The Build-and-Forget Business Model
Here is something that most web agencies will never tell you: the moment they hand over your finished website, they stop thinking about it. The invoice is paid, the project is closed, the team moves on to the next client. Your site sits on a server somewhere, running the same code it launched with, slowly becoming more vulnerable with every passing week.
This is not a niche problem. It is the default state of the web industry, particularly in Ticino and across Switzerland. I have audited hundreds of SME websites over the years, and the pattern is depressingly consistent: a site built two or three years ago, running an outdated CMS, with plugins that have not been touched since launch day. The agency that built it? They moved on. They may not even exist anymore.

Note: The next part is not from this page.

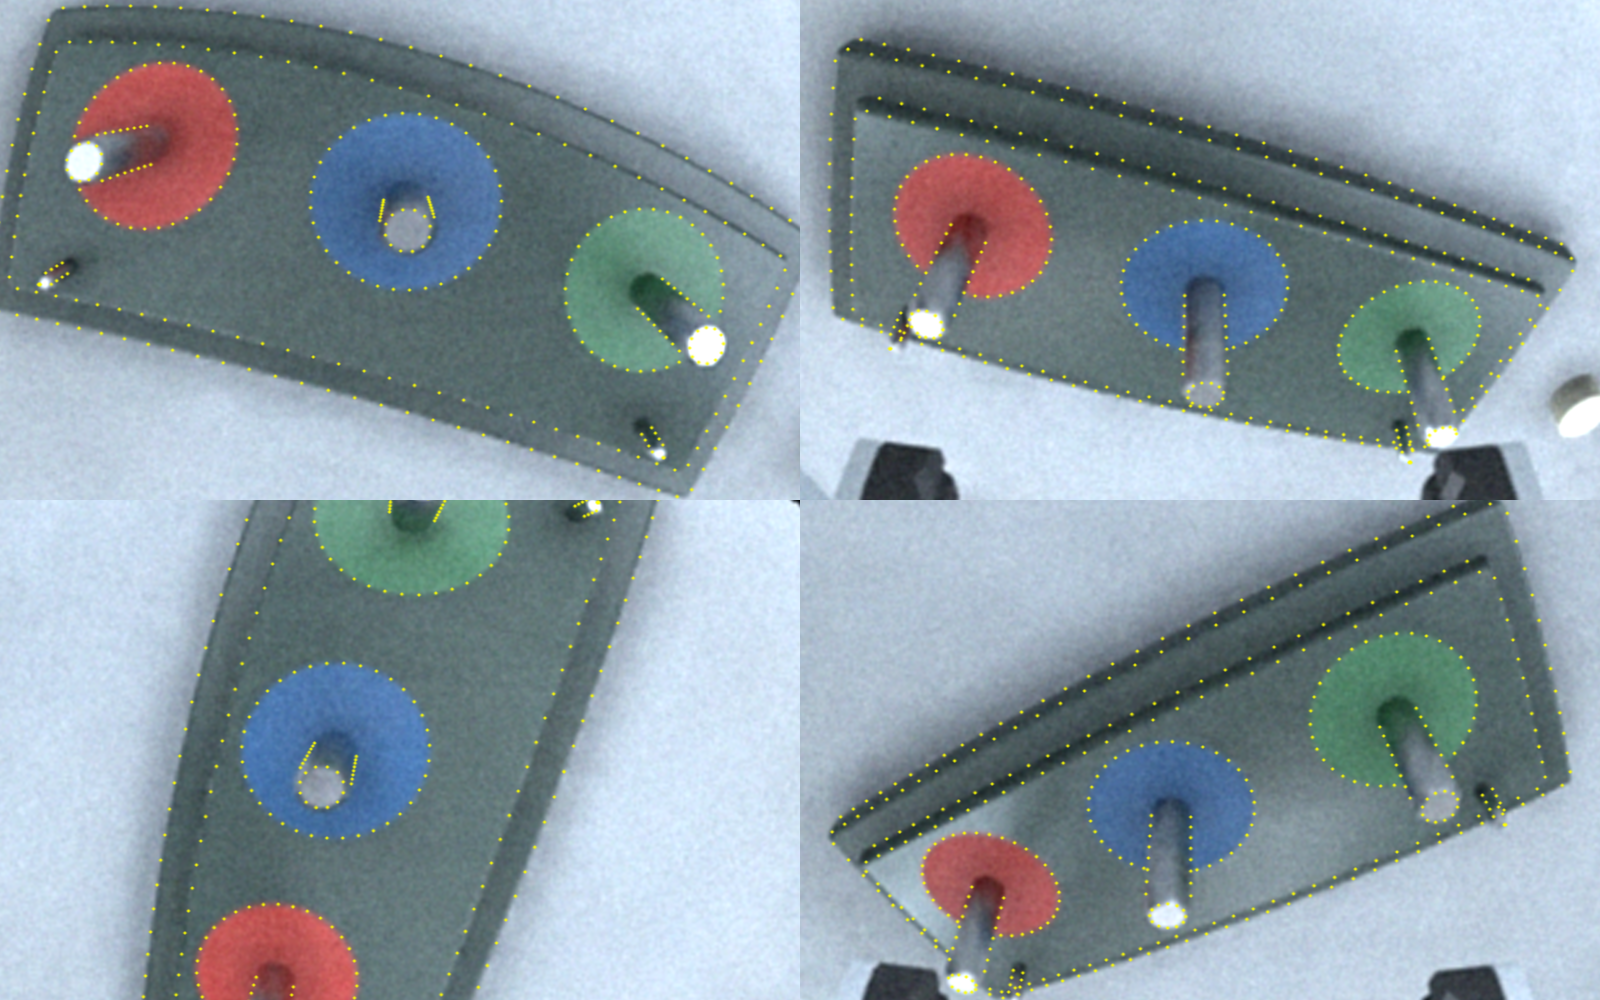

The consequences are real. An outdated website is an open door for attackers. If you want to understand the specific risks, we have covered them in detail in our article on the risks of an outdated website. But today, I want to focus on why this happens and what you, as a business owner, can do about it.

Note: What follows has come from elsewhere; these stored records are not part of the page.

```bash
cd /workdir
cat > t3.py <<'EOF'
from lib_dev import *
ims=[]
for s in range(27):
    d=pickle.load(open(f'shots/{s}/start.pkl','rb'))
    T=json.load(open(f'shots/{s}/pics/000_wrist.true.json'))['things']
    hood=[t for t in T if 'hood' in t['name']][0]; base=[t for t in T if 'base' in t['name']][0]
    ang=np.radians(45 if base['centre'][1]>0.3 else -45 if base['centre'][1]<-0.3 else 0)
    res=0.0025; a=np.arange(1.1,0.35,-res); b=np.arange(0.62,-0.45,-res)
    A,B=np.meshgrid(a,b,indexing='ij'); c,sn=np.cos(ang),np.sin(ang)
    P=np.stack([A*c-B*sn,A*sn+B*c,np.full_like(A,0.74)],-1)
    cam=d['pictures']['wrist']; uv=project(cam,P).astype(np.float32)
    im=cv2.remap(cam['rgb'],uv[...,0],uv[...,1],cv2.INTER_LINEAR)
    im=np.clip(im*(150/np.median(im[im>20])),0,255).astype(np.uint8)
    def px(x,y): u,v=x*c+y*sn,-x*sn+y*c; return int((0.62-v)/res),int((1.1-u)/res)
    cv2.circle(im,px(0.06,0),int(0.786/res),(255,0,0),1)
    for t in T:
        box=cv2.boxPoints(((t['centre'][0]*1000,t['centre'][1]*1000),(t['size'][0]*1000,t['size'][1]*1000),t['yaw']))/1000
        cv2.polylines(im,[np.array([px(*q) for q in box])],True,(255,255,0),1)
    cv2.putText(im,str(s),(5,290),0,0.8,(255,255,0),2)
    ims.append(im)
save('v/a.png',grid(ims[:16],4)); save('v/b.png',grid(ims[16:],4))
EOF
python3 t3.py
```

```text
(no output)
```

Why Agencies Don't Update Your Site
There Is No Maintenance Contract
The most common reason is the simplest: nobody agreed to maintain the site. The agency quoted you for design, development, and launch. Maintenance was never part of the scope, never discussed, never priced. Once the site goes live, the agency has no contractual obligation to touch it again.
From the agency's perspective, this makes perfect financial sense. Maintenance is low-margin work. It requires keeping track of dozens or hundreds of client sites, each running different CMS versions, different plugins, different hosting environments. It means dealing with update failures, broken layouts, and compatibility issues, all for a monthly fee that barely covers the time involved.
So most agencies simply do not offer it. Or they offer it as an afterthought, a line item in the proposal that the client crosses out to keep the budget down.
The "Don't Touch It If It Works" Culture
There is a deeply ingrained attitude in many agencies, especially smaller ones: if the site is running, leave it alone. Updating WordPress core, or Joomla, or whatever CMS was used, means risking breakage. A plugin update might conflict with the theme. A PHP version upgrade might cause fatal errors. And if something breaks, the client calls, and the agency has to fix it for free (or for a fee that creates friction).
So the calculus becomes: do nothing and nothing breaks. Update and something might break. For an agency with no maintenance revenue, the rational choice is clear. Do nothing.
The problem, of course, is that "nothing breaks" only appears true on the surface. Under the hood, known vulnerabilities accumulate. Attackers scan for exactly these outdated installations. The site may look fine for years until the day it gets compromised, defaced, or used to distribute malware. By then, the agency is long gone.
No Staging Environment
A staging environment is a copy of your website where updates can be tested before being applied to the live site. It is standard practice in professional web development. It is also something that most SME website projects never include.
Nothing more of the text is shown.